Les risques sont quasiment du même acabit que dans le cas des infrastructures virtualisées ou classiques. Cependant, certains points sont intéressants à préciser :

  • Risques sur les configs par défaut. Garder les configurations par défaut amène un risque important dans une infra conteneurisée. Il faudra donc intégrer des nouvelles fonctionnalités et des configurations personnalisées par environnement.
  • Le top ten owasp reste valable. Avec les containers, on utilise toujours les mêmes protocoles de communication : les attaques applicatives classiques restent toujours les mêmes.
  • Brèches au niveau du code. C’est un risque classique des attaques informatiques, avec un code mal développé ou une mauvaise librairie, les brèches existent aussi dans les containers et les attaques sont possibles. Le développeur et le référentiel de la mise à disposition des images sont des menaces potentielles.
  • Attaque réseau. Si un pirate prend la main sur un container, il pourra lancer un scan réseau et faire des déplacements latéraux. Comme il y a un manque de visibilité, les équipements de sécurité traditionnels ne vont pas détecter ce scan, et le pirate pourra facilement passer d’un container à l’autre.
  • Déni de service.Comme pour une attaque traditionnelle, elle peut mettre en difficulté la disponibilité des services d’infrastructures et applicatives, et le fait de mettre tous les œufs dans le panier augmente l’impact de l’attaque.

 

  • Container escape ou jailbreak. Il arrive que l’attaquant prenne la main sur un container en s’appuyant sur une faille web et fasse ce qu’on appelle un « container escape » : il s’échappe du container et va infecter l’host. Il peut s’appuyer sur un problème de vulnérabilité du noyau ou un défaut de configuration. Le pirate s’appuie sur ces failles et prendre la main sur l’infrastructure.

 

Que faire alors ?

Il faut commencer bien évidemment par former l’équipe de sécurité à la culture devops et aux architectures micro-services, pour bien comprendre la différence avec les autres types d’architectures. Ensuite, quelques bonnes pratiques sont à mettre en place pour bien savoir sécuriser les images, comme par exemple :

  • Créer une partition physique séparée pour Docker.
  • Maintenir le système et les images à jour et ne posséder que le strict minimum
  • Eviter le stockage de secrets au sein d’une image. Moins le conteneur possède d’outils, plus la compromission sera difficile
  • Ne pas utiliser n’importe quel registre
  • Contrôler les communications entre containers
  • S’assurer que les images ont été suffisamment testées et s’assurer qu’elles correspondent à ce qu’elles sont censées être
  • Définir des politiques sécurisées de communication et d’administration au sein de l’infrastructure
  • Vérifier les sources de construction des images utilisées par les conteneurs et assurer un suivi de leurs évolutions en appliquant une signature numérique interne.
  • Un scan de vulnérabilité de l’image doit être implémenté avant la validation de celle-ci en tant qu’image de confiance.
  • Gérer les droits d’accès au registre, ou mettre en place un mécanisme de contrôle d’accès et de gestion de rôle/profil des utilisateurs de la solution
  • Limiter les appels système
  • Installer des outils dédiés aux containers, pour vérifier le niveau de sécurité global afin d’identifier les vulnérabilités. Ces outils permettent d’industrialiser les procédures de sécurité.

 

Mais plus que technique, l’enjeu est aussi organisationnel : le passage en mode DevOps et l’orchestration du déploiement d’un conteneur a son propre mode de fonctionnement, et implique de nouvelles méthodologies : les équipes dev, ops, et secu doivent s’accorder entre eux.

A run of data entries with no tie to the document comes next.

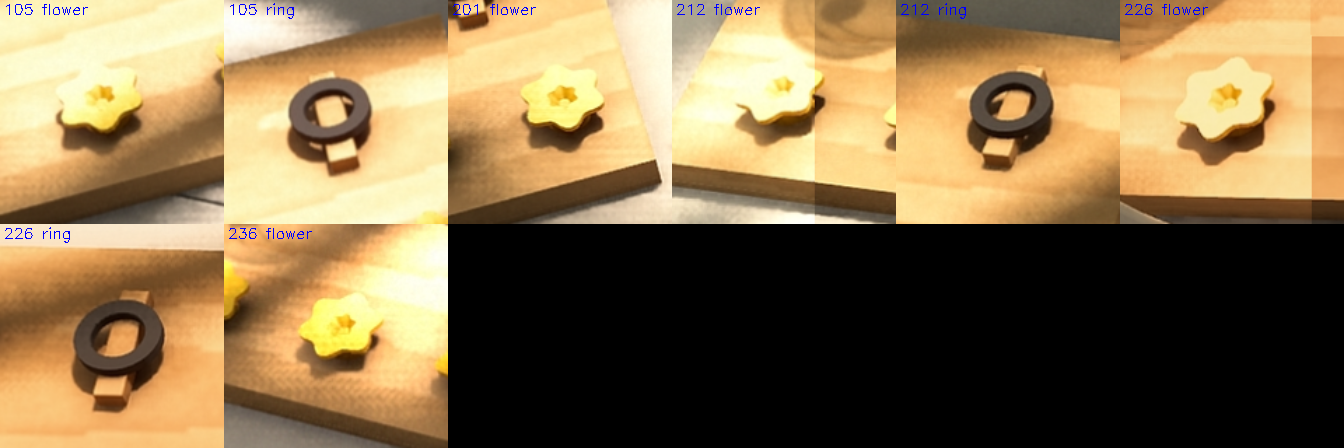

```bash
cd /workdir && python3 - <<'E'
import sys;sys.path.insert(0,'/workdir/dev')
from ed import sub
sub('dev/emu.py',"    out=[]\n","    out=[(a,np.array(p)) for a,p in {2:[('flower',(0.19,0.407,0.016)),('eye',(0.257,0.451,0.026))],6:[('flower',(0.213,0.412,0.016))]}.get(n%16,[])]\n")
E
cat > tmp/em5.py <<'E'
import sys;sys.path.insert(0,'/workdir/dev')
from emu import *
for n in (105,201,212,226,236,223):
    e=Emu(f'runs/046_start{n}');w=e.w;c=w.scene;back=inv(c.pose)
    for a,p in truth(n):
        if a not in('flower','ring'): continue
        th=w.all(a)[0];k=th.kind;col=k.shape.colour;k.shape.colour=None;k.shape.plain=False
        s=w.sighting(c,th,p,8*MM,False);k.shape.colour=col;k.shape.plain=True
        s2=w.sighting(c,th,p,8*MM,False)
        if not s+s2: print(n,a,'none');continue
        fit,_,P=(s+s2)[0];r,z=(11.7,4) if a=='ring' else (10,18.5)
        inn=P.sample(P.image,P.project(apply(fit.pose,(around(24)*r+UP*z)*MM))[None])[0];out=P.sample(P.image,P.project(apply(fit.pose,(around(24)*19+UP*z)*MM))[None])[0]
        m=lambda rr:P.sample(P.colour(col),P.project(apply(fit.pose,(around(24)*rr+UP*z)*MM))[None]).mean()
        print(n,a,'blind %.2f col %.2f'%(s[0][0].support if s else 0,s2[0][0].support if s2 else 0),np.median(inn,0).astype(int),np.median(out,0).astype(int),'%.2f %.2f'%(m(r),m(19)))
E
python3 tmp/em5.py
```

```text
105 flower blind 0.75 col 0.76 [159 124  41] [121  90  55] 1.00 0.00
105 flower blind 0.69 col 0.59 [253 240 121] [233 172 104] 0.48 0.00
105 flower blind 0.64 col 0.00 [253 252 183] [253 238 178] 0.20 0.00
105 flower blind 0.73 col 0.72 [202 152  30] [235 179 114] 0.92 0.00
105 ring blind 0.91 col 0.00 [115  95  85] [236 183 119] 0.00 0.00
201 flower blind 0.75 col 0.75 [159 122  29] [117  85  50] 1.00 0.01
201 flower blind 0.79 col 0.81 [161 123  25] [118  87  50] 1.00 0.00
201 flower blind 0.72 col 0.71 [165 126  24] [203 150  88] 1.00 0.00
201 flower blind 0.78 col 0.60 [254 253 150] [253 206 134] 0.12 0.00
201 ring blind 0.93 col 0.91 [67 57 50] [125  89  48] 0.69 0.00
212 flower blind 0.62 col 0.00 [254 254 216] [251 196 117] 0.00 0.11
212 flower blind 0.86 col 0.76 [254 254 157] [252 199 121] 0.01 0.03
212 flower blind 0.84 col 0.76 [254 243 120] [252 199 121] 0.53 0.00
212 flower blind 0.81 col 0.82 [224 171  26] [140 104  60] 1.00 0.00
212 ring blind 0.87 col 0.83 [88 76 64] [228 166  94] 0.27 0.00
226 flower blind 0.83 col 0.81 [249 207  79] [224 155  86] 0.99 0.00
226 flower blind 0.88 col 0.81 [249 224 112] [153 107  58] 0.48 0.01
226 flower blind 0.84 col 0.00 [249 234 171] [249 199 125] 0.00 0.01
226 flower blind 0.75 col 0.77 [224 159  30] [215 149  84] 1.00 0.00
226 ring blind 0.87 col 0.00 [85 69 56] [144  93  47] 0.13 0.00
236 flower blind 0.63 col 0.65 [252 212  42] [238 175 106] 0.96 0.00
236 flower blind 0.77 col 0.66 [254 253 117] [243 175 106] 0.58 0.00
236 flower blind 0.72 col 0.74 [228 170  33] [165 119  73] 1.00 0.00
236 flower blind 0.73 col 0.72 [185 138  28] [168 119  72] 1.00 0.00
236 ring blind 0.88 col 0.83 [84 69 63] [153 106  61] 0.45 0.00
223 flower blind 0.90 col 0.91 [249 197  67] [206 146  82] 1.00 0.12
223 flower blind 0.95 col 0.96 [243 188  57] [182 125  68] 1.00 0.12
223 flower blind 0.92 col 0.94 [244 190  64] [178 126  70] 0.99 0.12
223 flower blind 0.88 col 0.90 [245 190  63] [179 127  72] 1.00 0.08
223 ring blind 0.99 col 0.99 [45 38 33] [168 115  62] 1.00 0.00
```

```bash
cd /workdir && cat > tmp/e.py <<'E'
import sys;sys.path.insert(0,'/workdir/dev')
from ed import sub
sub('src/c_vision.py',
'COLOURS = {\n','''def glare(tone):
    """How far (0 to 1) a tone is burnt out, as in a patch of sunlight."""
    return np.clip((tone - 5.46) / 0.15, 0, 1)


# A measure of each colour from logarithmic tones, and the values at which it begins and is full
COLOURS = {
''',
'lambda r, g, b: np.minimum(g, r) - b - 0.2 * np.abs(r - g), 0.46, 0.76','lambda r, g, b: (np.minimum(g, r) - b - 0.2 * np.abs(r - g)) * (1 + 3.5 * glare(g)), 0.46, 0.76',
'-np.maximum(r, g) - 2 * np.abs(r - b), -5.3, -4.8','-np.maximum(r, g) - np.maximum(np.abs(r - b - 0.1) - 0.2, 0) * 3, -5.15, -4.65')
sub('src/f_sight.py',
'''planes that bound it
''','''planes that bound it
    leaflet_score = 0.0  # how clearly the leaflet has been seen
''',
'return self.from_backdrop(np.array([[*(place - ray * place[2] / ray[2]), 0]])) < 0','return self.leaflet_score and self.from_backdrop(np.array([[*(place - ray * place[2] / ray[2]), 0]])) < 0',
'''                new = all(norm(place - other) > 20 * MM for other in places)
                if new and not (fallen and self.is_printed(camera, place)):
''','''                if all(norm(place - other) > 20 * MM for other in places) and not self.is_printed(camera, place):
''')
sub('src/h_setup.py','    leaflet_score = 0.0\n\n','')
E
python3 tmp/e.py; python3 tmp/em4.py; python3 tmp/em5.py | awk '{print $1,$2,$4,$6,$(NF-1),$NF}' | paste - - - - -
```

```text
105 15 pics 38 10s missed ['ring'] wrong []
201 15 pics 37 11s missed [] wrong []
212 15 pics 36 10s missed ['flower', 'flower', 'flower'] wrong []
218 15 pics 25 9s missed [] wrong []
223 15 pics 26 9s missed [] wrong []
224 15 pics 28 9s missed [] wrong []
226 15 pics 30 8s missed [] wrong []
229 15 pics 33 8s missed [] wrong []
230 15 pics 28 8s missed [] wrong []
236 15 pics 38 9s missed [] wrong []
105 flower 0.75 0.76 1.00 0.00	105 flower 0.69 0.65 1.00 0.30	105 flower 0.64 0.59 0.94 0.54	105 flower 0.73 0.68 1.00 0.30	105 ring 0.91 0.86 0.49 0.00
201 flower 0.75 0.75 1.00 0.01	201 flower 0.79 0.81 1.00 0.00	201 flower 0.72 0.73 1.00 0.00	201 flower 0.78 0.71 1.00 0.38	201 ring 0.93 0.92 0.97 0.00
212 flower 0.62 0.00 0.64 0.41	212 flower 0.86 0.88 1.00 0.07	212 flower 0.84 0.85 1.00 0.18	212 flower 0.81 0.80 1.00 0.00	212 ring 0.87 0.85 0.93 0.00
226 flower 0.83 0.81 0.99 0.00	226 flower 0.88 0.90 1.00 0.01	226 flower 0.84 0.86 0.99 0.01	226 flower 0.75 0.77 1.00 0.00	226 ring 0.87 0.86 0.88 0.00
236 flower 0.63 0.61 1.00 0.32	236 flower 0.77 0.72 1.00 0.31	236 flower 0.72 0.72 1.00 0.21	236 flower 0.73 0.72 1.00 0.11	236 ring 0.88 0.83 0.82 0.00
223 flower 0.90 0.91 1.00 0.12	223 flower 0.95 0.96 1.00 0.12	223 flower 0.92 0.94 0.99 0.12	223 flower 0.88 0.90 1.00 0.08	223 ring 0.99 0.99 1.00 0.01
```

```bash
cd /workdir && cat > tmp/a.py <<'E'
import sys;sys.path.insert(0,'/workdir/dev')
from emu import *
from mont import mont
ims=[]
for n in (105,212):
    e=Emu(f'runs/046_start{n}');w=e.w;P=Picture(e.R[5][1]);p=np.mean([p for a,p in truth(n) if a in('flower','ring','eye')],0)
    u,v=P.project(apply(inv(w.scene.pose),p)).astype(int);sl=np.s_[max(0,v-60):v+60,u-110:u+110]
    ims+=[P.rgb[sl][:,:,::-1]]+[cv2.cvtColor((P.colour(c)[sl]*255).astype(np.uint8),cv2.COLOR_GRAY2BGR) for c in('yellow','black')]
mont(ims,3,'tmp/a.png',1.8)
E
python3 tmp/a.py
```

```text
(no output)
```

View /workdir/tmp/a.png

Les bienfaits du shift-left.

L’idée du shift-Left est de rapprocher les considérations de qualité et de sécurité des applications du développeur, c’est-à-dire à la gauche de la chaine de développement, afin que les problèmes potentiels soient évités ou résolus plus tôt avant même que le code ne soit déployé. Une méthode qui peut amener un vrai retour sur investissement. Cela a en effet un impact important sur la sécurité : les équipes sécu en général se concentrent sur la sécurité au niveau système, et peu au niveau de l’application. Ainsi la sécurité est anticipée dès la conception de l’application.